Kristen Kaasbjerg wrote:
> Kristen Kaasbjerg wrote:
>> Anders Logg wrote:
>>
>>> On Mon, Feb 18, 2008 at 02:54:38PM +0100, Kristen Kaasbjerg wrote:
>>>
>>>> Anders Logg wrote:
>>>>
>>>>> On Mon, Feb 18, 2008 at 02:29:23PM +0100, Kristen Kaasbjerg wrote:
>>>>>
>>>>>> Anders Logg wrote:
>>>>>>
>>>>>>> On Mon, Feb 18, 2008 at 02:15:47PM +0100, Kristen Kaasbjerg wrote:
>>>>>>>
>>>>>>>> Anders Logg wrote:
>>>>>>>>
>>>>>>>>> Nice. The obvious thing would be to implement this in
>>>>>>>>> DiscreteFunction
>>>>>>>>> and map that to the function call
>>>>>>>>>
>>>>>>>>> virtual void Function::eval(real* values, const real* x) const;
>>>>>>>>>
>>>>>>>>> so that any Function (discrete, constant or user-defined) can be
>>>>>>>>> evaluated at an arbitrary point.
>>>>>>>>>
>>>>>>>>> It should be possible to implement this for any kind of
>>>>>>>>> element, and
>>>>>>>>> the code will look about the same as the code you have done
>>>>>>>>> for simple
>>>>>>>>> elements.
>>>>>>>>>
>>>>>>>>> We might add some kind of caching so that evaluation at multiple
>>>>>>>>> points that lie close to each other is efficient. (But maybe
>>>>>>>>> GTS is
>>>>>>>>> smart and handles this already.)
>>>>>>>>>
>>>>>>>>>
>>>>>>>> ok guys, I have made a dirty hack in the C++ Function class
>>>>>>>> in order to get the desired functionality. Looks very much like
>>>>>>>> Dags code. Could I ask you to take a quick look at it (see below)
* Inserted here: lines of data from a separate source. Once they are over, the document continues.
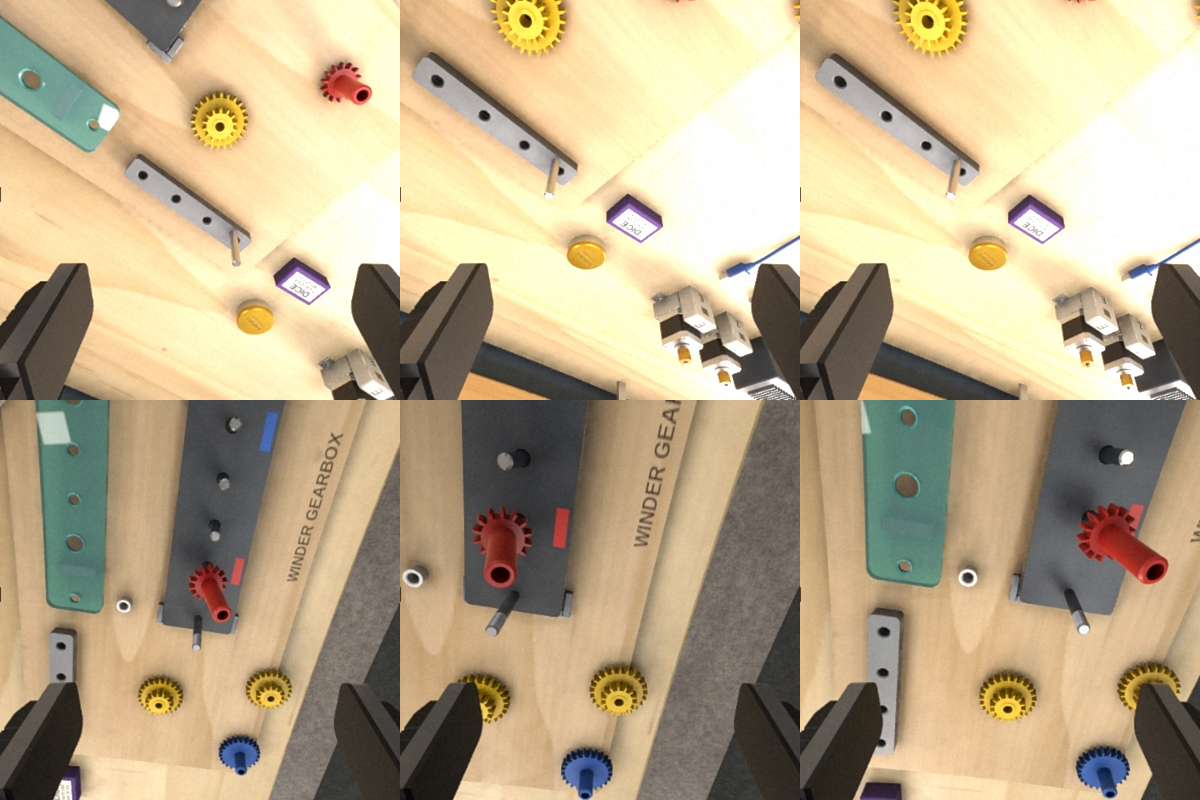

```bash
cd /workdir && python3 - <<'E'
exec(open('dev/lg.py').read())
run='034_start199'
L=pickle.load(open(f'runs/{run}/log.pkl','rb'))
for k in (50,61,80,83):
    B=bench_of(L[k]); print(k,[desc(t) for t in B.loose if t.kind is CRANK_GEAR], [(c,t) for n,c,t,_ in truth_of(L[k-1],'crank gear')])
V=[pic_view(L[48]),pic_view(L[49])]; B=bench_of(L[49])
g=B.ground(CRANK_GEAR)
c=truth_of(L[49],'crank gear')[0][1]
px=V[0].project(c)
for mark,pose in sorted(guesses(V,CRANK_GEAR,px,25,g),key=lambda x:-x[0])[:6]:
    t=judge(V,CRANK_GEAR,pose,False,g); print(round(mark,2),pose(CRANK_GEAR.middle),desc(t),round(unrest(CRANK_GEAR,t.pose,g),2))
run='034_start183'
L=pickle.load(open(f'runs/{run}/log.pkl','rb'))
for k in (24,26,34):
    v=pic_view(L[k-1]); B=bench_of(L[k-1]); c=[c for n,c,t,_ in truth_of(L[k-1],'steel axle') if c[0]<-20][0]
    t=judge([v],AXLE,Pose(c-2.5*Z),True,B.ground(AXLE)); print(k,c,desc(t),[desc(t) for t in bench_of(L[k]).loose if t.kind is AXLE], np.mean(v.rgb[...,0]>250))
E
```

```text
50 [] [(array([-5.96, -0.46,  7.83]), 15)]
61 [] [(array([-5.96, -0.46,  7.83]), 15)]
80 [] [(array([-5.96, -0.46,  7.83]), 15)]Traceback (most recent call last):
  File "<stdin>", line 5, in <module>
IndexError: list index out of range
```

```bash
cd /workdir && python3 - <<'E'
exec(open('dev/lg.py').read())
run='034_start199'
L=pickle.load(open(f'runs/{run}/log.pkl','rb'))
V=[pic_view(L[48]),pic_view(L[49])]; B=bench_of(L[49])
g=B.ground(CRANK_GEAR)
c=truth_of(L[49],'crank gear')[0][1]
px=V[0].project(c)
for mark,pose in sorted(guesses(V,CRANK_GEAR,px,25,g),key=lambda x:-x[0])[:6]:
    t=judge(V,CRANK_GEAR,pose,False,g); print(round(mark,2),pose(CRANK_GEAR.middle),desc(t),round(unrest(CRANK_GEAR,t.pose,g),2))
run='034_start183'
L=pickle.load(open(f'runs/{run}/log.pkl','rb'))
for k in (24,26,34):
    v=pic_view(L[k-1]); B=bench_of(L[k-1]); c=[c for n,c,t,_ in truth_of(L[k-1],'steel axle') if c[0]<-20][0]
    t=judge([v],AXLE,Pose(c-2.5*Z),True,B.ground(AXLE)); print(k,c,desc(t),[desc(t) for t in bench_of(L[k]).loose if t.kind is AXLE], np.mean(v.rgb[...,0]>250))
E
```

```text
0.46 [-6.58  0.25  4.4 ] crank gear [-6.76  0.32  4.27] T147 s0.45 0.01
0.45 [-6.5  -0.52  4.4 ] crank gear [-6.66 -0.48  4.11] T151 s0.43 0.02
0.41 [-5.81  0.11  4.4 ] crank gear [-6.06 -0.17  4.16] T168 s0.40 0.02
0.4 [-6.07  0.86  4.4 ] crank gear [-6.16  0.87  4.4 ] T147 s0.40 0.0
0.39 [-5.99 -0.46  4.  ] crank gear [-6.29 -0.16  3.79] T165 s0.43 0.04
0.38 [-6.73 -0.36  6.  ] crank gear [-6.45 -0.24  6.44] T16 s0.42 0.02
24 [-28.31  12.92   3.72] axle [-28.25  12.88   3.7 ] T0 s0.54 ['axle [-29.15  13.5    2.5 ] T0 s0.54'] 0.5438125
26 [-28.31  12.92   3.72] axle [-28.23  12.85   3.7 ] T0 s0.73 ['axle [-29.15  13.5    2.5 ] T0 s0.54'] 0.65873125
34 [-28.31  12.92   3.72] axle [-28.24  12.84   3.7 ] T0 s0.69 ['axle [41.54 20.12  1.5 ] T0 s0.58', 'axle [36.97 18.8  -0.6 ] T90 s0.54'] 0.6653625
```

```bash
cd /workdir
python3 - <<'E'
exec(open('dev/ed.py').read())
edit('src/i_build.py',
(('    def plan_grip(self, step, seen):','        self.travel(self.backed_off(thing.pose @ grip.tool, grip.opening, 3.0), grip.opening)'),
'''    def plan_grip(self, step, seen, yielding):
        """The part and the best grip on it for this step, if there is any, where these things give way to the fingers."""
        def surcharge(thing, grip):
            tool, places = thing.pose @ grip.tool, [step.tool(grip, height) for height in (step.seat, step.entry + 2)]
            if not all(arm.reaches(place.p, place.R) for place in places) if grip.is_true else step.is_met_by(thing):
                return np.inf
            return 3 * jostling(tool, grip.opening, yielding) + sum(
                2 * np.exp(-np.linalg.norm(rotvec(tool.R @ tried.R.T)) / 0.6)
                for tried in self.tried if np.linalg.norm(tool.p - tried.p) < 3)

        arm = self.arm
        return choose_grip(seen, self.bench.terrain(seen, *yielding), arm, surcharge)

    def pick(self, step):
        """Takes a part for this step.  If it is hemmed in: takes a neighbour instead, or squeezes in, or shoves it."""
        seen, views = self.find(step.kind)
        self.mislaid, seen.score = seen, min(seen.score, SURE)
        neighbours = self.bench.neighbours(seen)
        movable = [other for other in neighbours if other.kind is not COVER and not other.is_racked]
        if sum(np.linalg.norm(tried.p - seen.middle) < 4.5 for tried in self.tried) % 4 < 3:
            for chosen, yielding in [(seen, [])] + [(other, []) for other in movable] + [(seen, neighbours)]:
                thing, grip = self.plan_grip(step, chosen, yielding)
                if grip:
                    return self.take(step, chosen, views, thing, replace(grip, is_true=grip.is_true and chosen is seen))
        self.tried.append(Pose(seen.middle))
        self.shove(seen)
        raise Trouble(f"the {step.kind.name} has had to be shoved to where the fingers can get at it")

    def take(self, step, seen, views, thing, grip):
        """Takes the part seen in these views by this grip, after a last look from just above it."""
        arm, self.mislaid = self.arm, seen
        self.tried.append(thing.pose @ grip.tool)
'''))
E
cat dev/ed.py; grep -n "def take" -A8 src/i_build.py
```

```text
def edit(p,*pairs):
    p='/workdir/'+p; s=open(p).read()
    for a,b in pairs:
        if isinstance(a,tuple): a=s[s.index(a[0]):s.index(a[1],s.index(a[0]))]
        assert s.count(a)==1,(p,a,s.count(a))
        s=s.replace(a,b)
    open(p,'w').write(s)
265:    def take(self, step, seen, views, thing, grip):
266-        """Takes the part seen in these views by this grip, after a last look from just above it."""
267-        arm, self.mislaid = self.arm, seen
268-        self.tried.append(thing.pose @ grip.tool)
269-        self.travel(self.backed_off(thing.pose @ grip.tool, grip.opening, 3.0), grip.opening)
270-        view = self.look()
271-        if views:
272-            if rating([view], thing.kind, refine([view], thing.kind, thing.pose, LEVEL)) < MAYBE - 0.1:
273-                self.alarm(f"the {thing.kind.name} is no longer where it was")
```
>>>>>>>> to see if I have done anything alarming. So now both the cell
>>>>>>>> searching and the function evaluation can be done from python
>>>>>>>> (and perhaps be condensed into one function call if desired)
>>>>>>>> and it
>>>>>>>> seems to work.
>>>>>>>> Thanks for your help along the way.
>>>>>>>> Kristen
>>>>>>>>
>>>>>>>> -----------------------------------------------------------------------------------------------------------
>>>>>>>>
>>>>>>>>
>>>>>>>> void Function::my_eval(real* values, const real* x,
>>>>>>>> const ufc::cell& ufc_cell,
>>>>>>>> const ufc::finite_element& finite_element,
>>>>>>>> Cell& cell)
>>>>>>>> {
>>>>>>>> if (!f)
>>>>>>>> error("Function contains no data.");
>>>>>>>> //step #1: get expansion coefficient on the cell
>>>>>>>> uint n = finite_element.space_dimension();
>>>>>>>> real* coefficients = new real[n];
>>>>>>>> this->interpolate(coefficients,ufc_cell,finite_element,cell);
>>>>>>>>
>>>>>>>> //step #2: multiply with basis functions on the cell
>>>>>>>> real* basis_val = new real[finite_element.value_dimension(0)];
>>>>>>>> for(uint i=0; i<n; i++)
>>>>>>>> {
>>>>>>>> finite_element.evaluate_basis(i,basis_val,x,ufc_cell);
>>>>>>>> values[0] += basis_val[0]*coefficients[i];
>>>>>>>> }
>>>>>>>> }
>>>>>>>>
>>>>>>> Looks about right, but remember to delete the pointers coefficients
>>>>>>> and basis_val.
>>>>>>>
>>>>>>> Extending this to non-simple elements should be fairly simple. Add
>>>>>>> something like this:
>>>>>>>
>>>>>>> // Compute size of value (number of entries in tensor value)
>>>>>>> uint size = 1;
>>>>>>> for (uint i = 0; i < finite_element->value_rank(); i++)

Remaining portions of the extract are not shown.